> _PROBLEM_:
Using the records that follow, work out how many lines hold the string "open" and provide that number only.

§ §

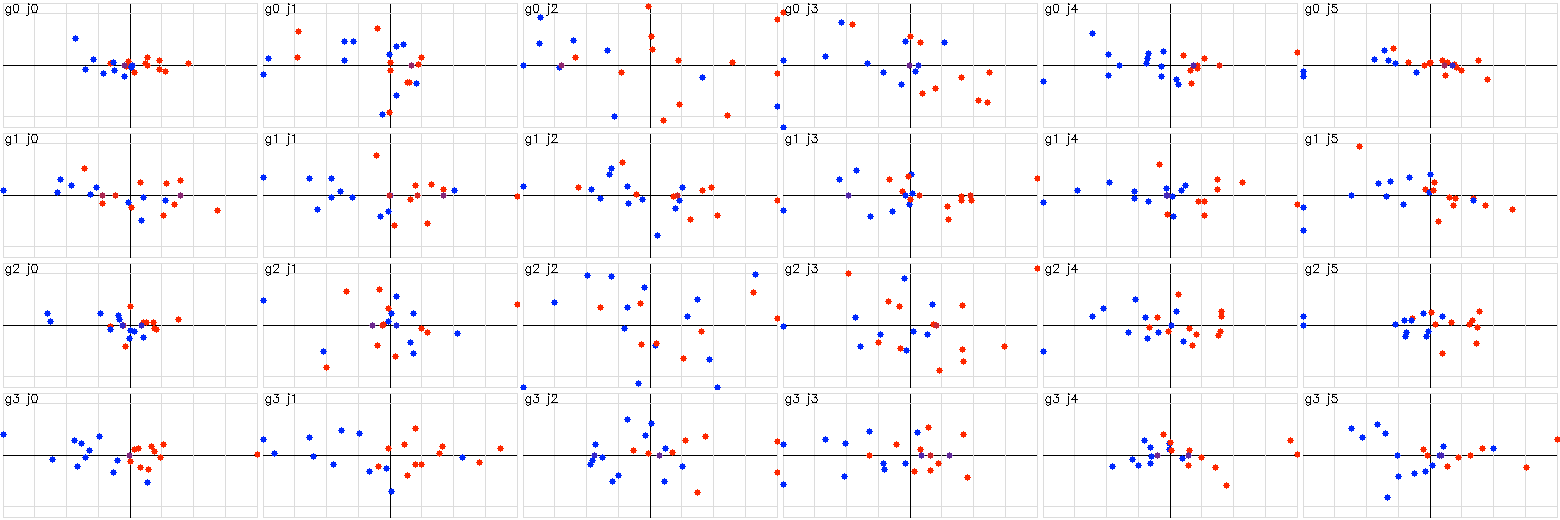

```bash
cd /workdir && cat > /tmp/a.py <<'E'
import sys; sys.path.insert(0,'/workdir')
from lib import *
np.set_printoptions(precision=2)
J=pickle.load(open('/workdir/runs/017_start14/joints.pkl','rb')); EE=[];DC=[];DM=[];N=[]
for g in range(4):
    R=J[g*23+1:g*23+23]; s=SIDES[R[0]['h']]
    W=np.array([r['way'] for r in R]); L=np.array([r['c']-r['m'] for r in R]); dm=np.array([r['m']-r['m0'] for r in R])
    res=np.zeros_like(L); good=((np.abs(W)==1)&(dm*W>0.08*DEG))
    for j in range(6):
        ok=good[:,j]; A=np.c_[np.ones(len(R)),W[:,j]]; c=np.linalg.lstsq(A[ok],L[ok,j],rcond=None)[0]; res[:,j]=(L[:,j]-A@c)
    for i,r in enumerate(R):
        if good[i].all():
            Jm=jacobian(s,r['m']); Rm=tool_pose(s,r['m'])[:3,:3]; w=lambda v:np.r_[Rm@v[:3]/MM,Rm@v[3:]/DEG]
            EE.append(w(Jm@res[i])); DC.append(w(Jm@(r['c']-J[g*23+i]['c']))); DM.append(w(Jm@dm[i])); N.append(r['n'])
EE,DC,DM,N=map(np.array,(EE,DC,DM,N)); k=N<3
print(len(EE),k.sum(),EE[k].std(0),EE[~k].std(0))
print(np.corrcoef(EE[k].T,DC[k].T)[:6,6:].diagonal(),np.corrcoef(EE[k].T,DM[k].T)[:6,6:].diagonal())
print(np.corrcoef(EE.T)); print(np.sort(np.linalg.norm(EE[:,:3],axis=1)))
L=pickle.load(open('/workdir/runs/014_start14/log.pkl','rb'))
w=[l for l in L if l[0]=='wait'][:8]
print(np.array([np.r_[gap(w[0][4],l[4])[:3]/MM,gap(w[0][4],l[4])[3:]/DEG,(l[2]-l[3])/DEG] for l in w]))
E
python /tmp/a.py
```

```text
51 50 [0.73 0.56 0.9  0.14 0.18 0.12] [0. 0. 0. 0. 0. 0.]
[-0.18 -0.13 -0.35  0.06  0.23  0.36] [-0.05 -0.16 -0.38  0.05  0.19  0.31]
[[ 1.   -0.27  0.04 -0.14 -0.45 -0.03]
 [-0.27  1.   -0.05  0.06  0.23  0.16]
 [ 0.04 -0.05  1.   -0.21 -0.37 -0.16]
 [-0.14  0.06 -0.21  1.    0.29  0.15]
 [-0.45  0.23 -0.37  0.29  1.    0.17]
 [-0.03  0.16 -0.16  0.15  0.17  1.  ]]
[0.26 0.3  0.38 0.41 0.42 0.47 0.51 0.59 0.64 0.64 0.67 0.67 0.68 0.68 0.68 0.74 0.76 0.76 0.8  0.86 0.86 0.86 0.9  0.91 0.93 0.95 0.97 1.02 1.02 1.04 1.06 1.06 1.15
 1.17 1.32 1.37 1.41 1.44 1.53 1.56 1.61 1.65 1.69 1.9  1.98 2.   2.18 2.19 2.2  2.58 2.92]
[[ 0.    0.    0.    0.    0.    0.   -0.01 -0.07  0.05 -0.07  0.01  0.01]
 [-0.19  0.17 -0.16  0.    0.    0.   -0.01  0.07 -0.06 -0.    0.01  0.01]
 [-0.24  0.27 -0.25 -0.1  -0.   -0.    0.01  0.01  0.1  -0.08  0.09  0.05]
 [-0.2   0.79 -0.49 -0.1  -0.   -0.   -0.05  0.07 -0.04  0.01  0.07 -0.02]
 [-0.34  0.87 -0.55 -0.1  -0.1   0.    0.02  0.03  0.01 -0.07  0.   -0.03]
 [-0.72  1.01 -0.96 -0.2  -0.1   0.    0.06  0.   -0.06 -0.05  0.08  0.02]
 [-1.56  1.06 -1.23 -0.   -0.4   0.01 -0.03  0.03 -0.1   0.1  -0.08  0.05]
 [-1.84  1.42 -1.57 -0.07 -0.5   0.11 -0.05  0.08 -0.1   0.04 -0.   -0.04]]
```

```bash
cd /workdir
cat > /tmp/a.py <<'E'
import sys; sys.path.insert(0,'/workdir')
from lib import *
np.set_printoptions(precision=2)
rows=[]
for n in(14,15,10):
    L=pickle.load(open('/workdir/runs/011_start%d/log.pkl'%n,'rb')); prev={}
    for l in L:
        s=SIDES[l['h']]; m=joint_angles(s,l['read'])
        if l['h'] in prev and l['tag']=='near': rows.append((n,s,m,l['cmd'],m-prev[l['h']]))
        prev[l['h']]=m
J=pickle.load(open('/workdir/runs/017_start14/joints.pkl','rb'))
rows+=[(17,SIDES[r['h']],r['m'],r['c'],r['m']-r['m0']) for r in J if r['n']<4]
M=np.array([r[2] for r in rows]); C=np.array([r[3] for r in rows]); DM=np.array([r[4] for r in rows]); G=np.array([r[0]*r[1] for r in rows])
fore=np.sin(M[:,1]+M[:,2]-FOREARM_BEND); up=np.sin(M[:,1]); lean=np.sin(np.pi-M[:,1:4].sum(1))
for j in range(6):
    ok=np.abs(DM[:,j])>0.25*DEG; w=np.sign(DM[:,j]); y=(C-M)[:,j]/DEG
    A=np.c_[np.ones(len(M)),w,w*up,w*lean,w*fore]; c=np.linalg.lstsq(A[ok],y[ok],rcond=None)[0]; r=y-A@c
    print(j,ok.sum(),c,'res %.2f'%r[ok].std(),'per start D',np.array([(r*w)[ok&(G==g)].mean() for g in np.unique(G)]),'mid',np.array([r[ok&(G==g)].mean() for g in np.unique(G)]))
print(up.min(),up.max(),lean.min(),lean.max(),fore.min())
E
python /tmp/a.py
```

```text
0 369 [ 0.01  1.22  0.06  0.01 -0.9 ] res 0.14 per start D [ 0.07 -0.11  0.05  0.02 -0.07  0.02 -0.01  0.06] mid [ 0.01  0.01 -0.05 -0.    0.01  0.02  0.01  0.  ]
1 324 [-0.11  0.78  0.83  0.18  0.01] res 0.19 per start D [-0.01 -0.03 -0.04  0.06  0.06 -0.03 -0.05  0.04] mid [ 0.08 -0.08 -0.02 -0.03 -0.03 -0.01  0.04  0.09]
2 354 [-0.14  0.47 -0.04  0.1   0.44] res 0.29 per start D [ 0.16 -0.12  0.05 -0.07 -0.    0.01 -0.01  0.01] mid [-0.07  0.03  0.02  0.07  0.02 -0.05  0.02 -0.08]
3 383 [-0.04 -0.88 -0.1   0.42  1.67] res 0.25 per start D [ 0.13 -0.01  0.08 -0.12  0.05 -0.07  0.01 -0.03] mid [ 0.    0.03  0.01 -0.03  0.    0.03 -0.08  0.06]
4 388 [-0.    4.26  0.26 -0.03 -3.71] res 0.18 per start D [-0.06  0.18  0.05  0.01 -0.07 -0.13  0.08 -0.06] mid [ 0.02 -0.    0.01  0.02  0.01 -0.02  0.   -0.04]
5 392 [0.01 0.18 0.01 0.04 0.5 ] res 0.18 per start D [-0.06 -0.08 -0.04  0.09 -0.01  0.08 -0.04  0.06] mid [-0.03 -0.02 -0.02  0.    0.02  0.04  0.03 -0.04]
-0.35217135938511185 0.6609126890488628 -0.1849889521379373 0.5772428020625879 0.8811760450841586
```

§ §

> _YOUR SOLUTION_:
4